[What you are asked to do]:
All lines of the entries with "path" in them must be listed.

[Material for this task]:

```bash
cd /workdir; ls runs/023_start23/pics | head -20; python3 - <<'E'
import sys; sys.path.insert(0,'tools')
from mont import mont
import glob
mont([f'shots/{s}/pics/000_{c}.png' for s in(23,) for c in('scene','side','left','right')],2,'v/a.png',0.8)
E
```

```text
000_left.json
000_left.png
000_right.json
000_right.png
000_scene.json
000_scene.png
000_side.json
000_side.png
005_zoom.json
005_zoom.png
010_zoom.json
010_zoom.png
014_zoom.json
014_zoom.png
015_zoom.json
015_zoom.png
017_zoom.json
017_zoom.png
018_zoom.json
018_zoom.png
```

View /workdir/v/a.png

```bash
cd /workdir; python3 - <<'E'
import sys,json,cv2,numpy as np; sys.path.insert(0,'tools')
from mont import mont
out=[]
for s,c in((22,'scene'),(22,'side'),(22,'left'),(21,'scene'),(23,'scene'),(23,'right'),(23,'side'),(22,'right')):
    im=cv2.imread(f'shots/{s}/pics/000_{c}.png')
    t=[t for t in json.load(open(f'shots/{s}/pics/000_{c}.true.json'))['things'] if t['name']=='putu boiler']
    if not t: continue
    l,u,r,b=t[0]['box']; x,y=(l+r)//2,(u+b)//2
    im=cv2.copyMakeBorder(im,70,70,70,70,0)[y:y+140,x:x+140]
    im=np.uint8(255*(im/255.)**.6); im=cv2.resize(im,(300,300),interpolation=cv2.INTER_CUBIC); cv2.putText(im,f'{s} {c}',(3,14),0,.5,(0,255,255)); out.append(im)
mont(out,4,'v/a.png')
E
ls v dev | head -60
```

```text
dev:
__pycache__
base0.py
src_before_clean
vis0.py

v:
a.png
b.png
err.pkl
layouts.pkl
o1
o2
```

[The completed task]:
import sys; sys.path.insert(0,'tools')
import sys,json,cv2,numpy as np; sys.path.insert(0,'tools')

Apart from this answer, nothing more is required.